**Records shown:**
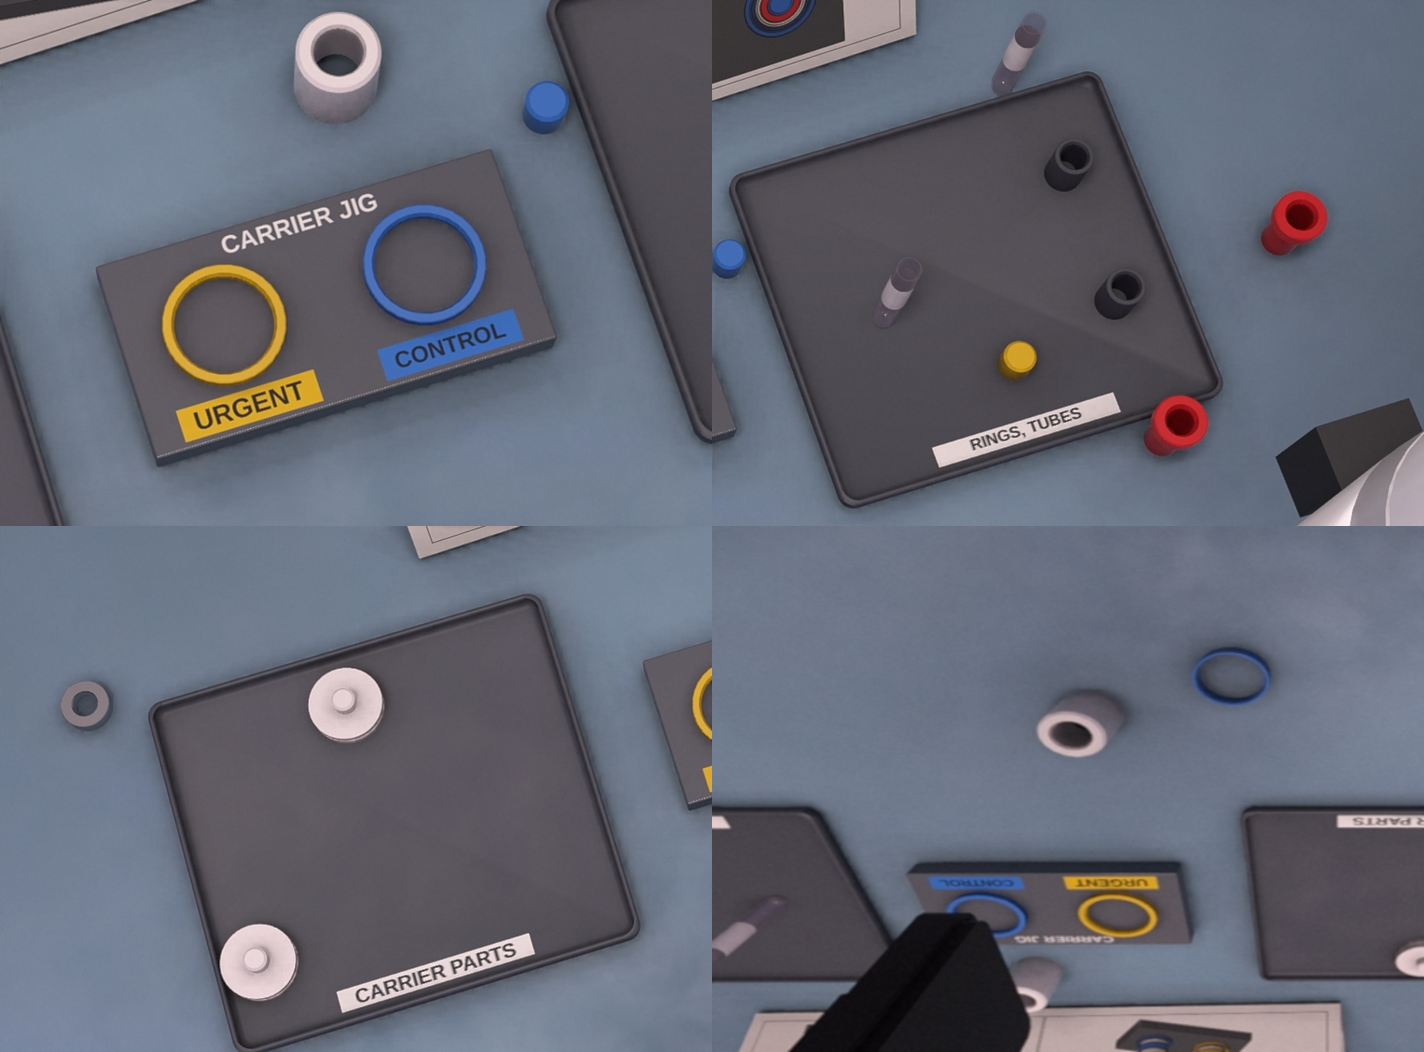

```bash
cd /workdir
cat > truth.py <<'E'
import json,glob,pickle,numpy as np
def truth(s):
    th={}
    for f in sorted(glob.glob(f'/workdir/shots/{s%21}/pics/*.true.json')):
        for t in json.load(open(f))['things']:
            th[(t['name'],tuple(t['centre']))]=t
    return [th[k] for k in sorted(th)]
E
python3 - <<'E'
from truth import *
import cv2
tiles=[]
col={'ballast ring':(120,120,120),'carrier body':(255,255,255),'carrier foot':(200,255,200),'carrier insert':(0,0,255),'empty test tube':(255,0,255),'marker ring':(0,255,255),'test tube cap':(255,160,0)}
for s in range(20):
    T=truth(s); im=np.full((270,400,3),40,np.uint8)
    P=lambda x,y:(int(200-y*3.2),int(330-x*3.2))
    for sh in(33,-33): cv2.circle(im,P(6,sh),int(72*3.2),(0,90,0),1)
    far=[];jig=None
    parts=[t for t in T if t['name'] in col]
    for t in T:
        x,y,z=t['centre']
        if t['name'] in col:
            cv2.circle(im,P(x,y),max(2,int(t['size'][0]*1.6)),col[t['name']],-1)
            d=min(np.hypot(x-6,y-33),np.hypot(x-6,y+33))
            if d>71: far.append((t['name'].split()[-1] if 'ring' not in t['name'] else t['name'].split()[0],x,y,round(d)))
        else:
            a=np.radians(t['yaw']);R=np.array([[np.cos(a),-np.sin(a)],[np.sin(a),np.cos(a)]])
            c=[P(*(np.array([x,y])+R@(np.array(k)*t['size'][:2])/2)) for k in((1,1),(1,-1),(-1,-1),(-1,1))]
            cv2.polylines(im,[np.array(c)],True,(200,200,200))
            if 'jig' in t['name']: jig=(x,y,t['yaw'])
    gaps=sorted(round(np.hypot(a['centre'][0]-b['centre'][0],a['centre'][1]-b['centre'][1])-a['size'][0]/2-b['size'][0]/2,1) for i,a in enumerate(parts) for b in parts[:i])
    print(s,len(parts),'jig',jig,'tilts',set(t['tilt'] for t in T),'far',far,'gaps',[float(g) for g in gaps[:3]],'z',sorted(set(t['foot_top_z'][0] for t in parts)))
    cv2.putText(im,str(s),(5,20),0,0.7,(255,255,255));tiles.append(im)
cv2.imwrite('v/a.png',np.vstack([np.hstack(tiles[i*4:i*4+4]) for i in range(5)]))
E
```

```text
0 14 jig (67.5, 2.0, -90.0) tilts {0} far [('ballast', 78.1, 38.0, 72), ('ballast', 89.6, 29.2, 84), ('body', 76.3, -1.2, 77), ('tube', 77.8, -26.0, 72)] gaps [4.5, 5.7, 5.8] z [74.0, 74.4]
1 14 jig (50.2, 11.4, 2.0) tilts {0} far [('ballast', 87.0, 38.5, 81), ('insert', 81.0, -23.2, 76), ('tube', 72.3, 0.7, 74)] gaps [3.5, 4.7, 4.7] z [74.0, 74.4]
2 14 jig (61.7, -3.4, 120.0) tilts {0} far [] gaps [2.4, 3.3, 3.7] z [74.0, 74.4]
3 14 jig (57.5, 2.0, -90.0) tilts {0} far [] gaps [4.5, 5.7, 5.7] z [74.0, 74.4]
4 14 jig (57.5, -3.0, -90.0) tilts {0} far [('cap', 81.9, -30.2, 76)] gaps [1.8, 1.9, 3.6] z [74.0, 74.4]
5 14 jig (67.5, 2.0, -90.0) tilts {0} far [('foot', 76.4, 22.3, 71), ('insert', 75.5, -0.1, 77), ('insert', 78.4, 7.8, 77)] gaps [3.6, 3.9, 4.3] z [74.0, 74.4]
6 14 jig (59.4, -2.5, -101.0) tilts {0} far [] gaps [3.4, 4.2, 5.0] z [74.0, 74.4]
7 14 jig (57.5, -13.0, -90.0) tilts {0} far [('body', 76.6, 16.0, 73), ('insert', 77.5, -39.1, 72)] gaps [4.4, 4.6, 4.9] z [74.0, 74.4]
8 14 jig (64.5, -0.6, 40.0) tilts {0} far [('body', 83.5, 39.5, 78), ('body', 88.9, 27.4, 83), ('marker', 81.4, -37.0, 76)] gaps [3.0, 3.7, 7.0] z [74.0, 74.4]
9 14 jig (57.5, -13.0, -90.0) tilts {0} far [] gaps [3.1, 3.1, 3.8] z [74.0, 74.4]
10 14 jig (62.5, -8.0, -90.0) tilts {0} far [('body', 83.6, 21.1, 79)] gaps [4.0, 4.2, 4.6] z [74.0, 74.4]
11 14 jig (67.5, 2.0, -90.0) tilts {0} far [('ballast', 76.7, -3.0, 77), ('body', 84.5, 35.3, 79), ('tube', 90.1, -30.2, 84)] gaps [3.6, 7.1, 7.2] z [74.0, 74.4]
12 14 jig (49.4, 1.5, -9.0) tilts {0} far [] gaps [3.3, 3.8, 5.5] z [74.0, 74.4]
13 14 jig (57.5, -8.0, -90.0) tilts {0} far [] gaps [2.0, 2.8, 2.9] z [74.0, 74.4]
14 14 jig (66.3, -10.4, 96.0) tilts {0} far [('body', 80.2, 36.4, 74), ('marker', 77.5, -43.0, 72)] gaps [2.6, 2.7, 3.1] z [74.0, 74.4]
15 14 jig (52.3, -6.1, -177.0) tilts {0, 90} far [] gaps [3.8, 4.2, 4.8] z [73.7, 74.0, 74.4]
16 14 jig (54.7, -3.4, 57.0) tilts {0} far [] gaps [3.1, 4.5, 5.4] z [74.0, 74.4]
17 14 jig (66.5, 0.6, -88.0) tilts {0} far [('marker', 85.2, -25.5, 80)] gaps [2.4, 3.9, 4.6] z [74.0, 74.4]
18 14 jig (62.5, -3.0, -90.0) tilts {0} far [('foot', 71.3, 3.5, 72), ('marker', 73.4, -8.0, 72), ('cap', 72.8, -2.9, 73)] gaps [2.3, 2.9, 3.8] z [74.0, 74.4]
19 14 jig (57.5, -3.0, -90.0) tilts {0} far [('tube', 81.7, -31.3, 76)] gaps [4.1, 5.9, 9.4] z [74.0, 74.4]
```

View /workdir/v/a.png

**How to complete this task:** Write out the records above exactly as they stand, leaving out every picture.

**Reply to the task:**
```bash
cd /workdir
cat > truth.py <<'E'
import json,glob,pickle,numpy as np
def truth(s):
    th={}
    for f in sorted(glob.glob(f'/workdir/shots/{s%21}/pics/*.true.json')):
        for t in json.load(open(f))['things']:
            th[(t['name'],tuple(t['centre']))]=t
    return [th[k] for k in sorted(th)]
E
python3 - <<'E'
from truth import *
import cv2
tiles=[]
col={'ballast ring':(120,120,120),'carrier body':(255,255,255),'carrier foot':(200,255,200),'carrier insert':(0,0,255),'empty test tube':(255,0,255),'marker ring':(0,255,255),'test tube cap':(255,160,0)}
for s in range(20):
    T=truth(s); im=np.full((270,400,3),40,np.uint8)
    P=lambda x,y:(int(200-y*3.2),int(330-x*3.2))
    for sh in(33,-33): cv2.circle(im,P(6,sh),int(72*3.2),(0,90,0),1)
    far=[];jig=None
    parts=[t for t in T if t['name'] in col]
    for t in T:
        x,y,z=t['centre']
        if t['name'] in col:
            cv2.circle(im,P(x,y),max(2,int(t['size'][0]*1.6)),col[t['name']],-1)
            d=min(np.hypot(x-6,y-33),np.hypot(x-6,y+33))
            if d>71: far.append((t['name'].split()[-1] if 'ring' not in t['name'] else t['name'].split()[0],x,y,round(d)))
        else:
            a=np.radians(t['yaw']);R=np.array([[np.cos(a),-np.sin(a)],[np.sin(a),np.cos(a)]])
            c=[P(*(np.array([x,y])+R@(np.array(k)*t['size'][:2])/2)) for k in((1,1),(1,-1),(-1,-1),(-1,1))]
            cv2.polylines(im,[np.array(c)],True,(200,200,200))
            if 'jig' in t['name']: jig=(x,y,t['yaw'])
    gaps=sorted(round(np.hypot(a['centre'][0]-b['centre'][0],a['centre'][1]-b['centre'][1])-a['size'][0]/2-b['size'][0]/2,1) for i,a in enumerate(parts) for b in parts[:i])
    print(s,len(parts),'jig',jig,'tilts',set(t['tilt'] for t in T),'far',far,'gaps',[float(g) for g in gaps[:3]],'z',sorted(set(t['foot_top_z'][0] for t in parts)))
    cv2.putText(im,str(s),(5,20),0,0.7,(255,255,255));tiles.append(im)
cv2.imwrite('v/a.png',np.vstack([np.hstack(tiles[i*4:i*4+4]) for i in range(5)]))
E
```

```text
0 14 jig (67.5, 2.0, -90.0) tilts {0} far [('ballast', 78.1, 38.0, 72), ('ballast', 89.6, 29.2, 84), ('body', 76.3, -1.2, 77), ('tube', 77.8, -26.0, 72)] gaps [4.5, 5.7, 5.8] z [74.0, 74.4]
1 14 jig (50.2, 11.4, 2.0) tilts {0} far [('ballast', 87.0, 38.5, 81), ('insert', 81.0, -23.2, 76), ('tube', 72.3, 0.7, 74)] gaps [3.5, 4.7, 4.7] z [74.0, 74.4]
2 14 jig (61.7, -3.4, 120.0) tilts {0} far [] gaps [2.4, 3.3, 3.7] z [74.0, 74.4]
3 14 jig (57.5, 2.0, -90.0) tilts {0} far [] gaps [4.5, 5.7, 5.7] z [74.0, 74.4]
4 14 jig (57.5, -3.0, -90.0) tilts {0} far [('cap', 81.9, -30.2, 76)] gaps [1.8, 1.9, 3.6] z [74.0, 74.4]
5 14 jig (67.5, 2.0, -90.0) tilts {0} far [('foot', 76.4, 22.3, 71), ('insert', 75.5, -0.1, 77), ('insert', 78.4, 7.8, 77)] gaps [3.6, 3.9, 4.3] z [74.0, 74.4]
6 14 jig (59.4, -2.5, -101.0) tilts {0} far [] gaps [3.4, 4.2, 5.0] z [74.0, 74.4]
7 14 jig (57.5, -13.0, -90.0) tilts {0} far [('body', 76.6, 16.0, 73), ('insert', 77.5, -39.1, 72)] gaps [4.4, 4.6, 4.9] z [74.0, 74.4]
8 14 jig (64.5, -0.6, 40.0) tilts {0} far [('body', 83.5, 39.5, 78), ('body', 88.9, 27.4, 83), ('marker', 81.4, -37.0, 76)] gaps [3.0, 3.7, 7.0] z [74.0, 74.4]
9 14 jig (57.5, -13.0, -90.0) tilts {0} far [] gaps [3.1, 3.1, 3.8] z [74.0, 74.4]
10 14 jig (62.5, -8.0, -90.0) tilts {0} far [('body', 83.6, 21.1, 79)] gaps [4.0, 4.2, 4.6] z [74.0, 74.4]
11 14 jig (67.5, 2.0, -90.0) tilts {0} far [('ballast', 76.7, -3.0, 77), ('body', 84.5, 35.3, 79), ('tube', 90.1, -30.2, 84)] gaps [3.6, 7.1, 7.2] z [74.0, 74.4]
12 14 jig (49.4, 1.5, -9.0) tilts {0} far [] gaps [3.3, 3.8, 5.5] z [74.0, 74.4]
13 14 jig (57.5, -8.0, -90.0) tilts {0} far [] gaps [2.0, 2.8, 2.9] z [74.0, 74.4]
14 14 jig (66.3, -10.4, 96.0) tilts {0} far [('body', 80.2, 36.4, 74), ('marker', 77.5, -43.0, 72)] gaps [2.6, 2.7, 3.1] z [74.0, 74.4]
15 14 jig (52.3, -6.1, -177.0) tilts {0, 90} far [] gaps [3.8, 4.2, 4.8] z [73.7, 74.0, 74.4]
16 14 jig (54.7, -3.4, 57.0) tilts {0} far [] gaps [3.1, 4.5, 5.4] z [74.0, 74.4]
17 14 jig (66.5, 0.6, -88.0) tilts {0} far [('marker', 85.2, -25.5, 80)] gaps [2.4, 3.9, 4.6] z [74.0, 74.4]
18 14 jig (62.5, -3.0, -90.0) tilts {0} far [('foot', 71.3, 3.5, 72), ('marker', 73.4, -8.0, 72), ('cap', 72.8, -2.9, 73)] gaps [2.3, 2.9, 3.8] z [74.0, 74.4]
19 14 jig (57.5, -3.0, -90.0) tilts {0} far [('tube', 81.7, -31.3, 76)] gaps [4.1, 5.9, 9.4] z [74.0, 74.4]
```

View /workdir/v/a.png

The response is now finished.